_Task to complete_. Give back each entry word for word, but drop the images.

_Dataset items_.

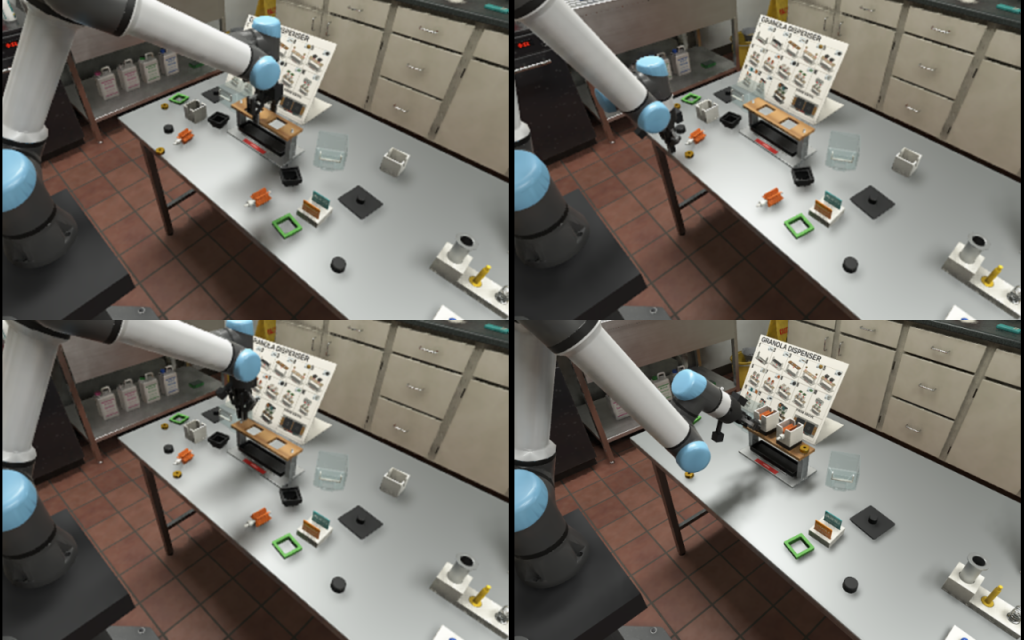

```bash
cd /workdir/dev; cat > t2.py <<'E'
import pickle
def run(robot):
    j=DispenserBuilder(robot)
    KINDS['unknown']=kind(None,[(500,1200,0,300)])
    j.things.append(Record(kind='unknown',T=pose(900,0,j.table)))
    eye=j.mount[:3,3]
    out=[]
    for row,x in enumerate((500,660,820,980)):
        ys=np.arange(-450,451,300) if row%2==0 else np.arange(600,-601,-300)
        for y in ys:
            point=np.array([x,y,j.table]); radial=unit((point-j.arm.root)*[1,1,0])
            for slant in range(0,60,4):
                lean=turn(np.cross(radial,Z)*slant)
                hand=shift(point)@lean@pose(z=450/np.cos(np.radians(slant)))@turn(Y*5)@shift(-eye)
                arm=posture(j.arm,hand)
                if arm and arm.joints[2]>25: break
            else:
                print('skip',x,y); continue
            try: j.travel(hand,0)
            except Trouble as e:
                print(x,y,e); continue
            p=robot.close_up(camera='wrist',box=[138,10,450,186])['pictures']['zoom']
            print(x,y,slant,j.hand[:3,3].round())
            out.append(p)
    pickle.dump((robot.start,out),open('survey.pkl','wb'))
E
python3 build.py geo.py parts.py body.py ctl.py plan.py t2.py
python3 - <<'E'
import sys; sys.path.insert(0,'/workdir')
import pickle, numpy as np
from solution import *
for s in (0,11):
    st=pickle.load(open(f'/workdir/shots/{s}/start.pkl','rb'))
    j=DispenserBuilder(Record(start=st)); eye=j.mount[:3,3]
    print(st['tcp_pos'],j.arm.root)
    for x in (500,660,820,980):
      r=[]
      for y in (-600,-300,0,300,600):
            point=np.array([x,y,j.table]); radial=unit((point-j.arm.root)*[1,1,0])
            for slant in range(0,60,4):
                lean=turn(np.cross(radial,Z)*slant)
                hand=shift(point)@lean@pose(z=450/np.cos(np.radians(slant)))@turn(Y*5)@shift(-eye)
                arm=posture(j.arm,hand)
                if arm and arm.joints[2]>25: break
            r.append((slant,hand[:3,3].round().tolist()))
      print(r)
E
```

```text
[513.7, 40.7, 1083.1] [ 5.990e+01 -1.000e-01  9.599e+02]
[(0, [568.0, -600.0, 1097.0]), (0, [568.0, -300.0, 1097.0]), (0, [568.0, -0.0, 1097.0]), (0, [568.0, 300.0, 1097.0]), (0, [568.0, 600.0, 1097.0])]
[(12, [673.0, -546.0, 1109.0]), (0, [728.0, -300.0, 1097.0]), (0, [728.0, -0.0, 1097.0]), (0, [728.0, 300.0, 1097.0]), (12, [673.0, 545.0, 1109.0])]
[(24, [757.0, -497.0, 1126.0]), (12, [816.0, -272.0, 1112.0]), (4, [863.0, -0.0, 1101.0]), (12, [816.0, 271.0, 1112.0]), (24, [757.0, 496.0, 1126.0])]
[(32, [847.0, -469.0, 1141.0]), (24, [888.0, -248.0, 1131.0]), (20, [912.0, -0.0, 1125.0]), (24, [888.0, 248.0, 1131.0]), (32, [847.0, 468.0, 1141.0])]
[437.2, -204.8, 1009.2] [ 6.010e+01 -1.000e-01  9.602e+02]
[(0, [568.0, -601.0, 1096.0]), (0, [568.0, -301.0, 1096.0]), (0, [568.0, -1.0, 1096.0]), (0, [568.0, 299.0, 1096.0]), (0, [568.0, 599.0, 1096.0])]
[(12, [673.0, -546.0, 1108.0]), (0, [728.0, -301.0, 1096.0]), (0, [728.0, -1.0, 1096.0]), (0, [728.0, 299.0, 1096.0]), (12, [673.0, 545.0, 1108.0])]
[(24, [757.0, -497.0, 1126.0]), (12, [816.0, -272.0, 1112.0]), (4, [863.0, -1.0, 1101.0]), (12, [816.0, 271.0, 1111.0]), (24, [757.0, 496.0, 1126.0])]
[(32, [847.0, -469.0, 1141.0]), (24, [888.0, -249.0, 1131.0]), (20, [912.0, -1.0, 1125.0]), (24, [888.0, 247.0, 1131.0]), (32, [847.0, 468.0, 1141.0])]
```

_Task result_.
```bash
cd /workdir/dev; cat > t2.py <<'E'
import pickle
def run(robot):
    j=DispenserBuilder(robot)
    KINDS['unknown']=kind(None,[(500,1200,0,300)])
    j.things.append(Record(kind='unknown',T=pose(900,0,j.table)))
    eye=j.mount[:3,3]
    out=[]
    for row,x in enumerate((500,660,820,980)):
        ys=np.arange(-450,451,300) if row%2==0 else np.arange(600,-601,-300)
        for y in ys:
            point=np.array([x,y,j.table]); radial=unit((point-j.arm.root)*[1,1,0])
            for slant in range(0,60,4):
                lean=turn(np.cross(radial,Z)*slant)
                hand=shift(point)@lean@pose(z=450/np.cos(np.radians(slant)))@turn(Y*5)@shift(-eye)
                arm=posture(j.arm,hand)
                if arm and arm.joints[2]>25: break
            else:
                print('skip',x,y); continue
            try: j.travel(hand,0)
            except Trouble as e:
                print(x,y,e); continue
            p=robot.close_up(camera='wrist',box=[138,10,450,186])['pictures']['zoom']
            print(x,y,slant,j.hand[:3,3].round())
            out.append(p)
    pickle.dump((robot.start,out),open('survey.pkl','wb'))
E
python3 build.py geo.py parts.py body.py ctl.py plan.py t2.py
python3 - <<'E'
import sys; sys.path.insert(0,'/workdir')
import pickle, numpy as np
from solution import *
for s in (0,11):
    st=pickle.load(open(f'/workdir/shots/{s}/start.pkl','rb'))
    j=DispenserBuilder(Record(start=st)); eye=j.mount[:3,3]
    print(st['tcp_pos'],j.arm.root)
    for x in (500,660,820,980):
      r=[]
      for y in (-600,-300,0,300,600):
            point=np.array([x,y,j.table]); radial=unit((point-j.arm.root)*[1,1,0])
            for slant in range(0,60,4):
                lean=turn(np.cross(radial,Z)*slant)
                hand=shift(point)@lean@pose(z=450/np.cos(np.radians(slant)))@turn(Y*5)@shift(-eye)
                arm=posture(j.arm,hand)
                if arm and arm.joints[2]>25: break
            r.append((slant,hand[:3,3].round().tolist()))
      print(r)
E
```

```text
[513.7, 40.7, 1083.1] [ 5.990e+01 -1.000e-01  9.599e+02]
[(0, [568.0, -600.0, 1097.0]), (0, [568.0, -300.0, 1097.0]), (0, [568.0, -0.0, 1097.0]), (0, [568.0, 300.0, 1097.0]), (0, [568.0, 600.0, 1097.0])]
[(12, [673.0, -546.0, 1109.0]), (0, [728.0, -300.0, 1097.0]), (0, [728.0, -0.0, 1097.0]), (0, [728.0, 300.0, 1097.0]), (12, [673.0, 545.0, 1109.0])]
[(24, [757.0, -497.0, 1126.0]), (12, [816.0, -272.0, 1112.0]), (4, [863.0, -0.0, 1101.0]), (12, [816.0, 271.0, 1112.0]), (24, [757.0, 496.0, 1126.0])]
[(32, [847.0, -469.0, 1141.0]), (24, [888.0, -248.0, 1131.0]), (20, [912.0, -0.0, 1125.0]), (24, [888.0, 248.0, 1131.0]), (32, [847.0, 468.0, 1141.0])]
[437.2, -204.8, 1009.2] [ 6.010e+01 -1.000e-01  9.602e+02]
[(0, [568.0, -601.0, 1096.0]), (0, [568.0, -301.0, 1096.0]), (0, [568.0, -1.0, 1096.0]), (0, [568.0, 299.0, 1096.0]), (0, [568.0, 599.0, 1096.0])]
[(12, [673.0, -546.0, 1108.0]), (0, [728.0, -301.0, 1096.0]), (0, [728.0, -1.0, 1096.0]), (0, [728.0, 299.0, 1096.0]), (12, [673.0, 545.0, 1108.0])]
[(24, [757.0, -497.0, 1126.0]), (12, [816.0, -272.0, 1112.0]), (4, [863.0, -1.0, 1101.0]), (12, [816.0, 271.0, 1111.0]), (24, [757.0, 496.0, 1126.0])]
[(32, [847.0, -469.0, 1141.0]), (24, [888.0, -249.0, 1131.0]), (20, [912.0, -1.0, 1125.0]), (24, [888.0, 247.0, 1131.0]), (32, [847.0, 468.0, 1141.0])]
```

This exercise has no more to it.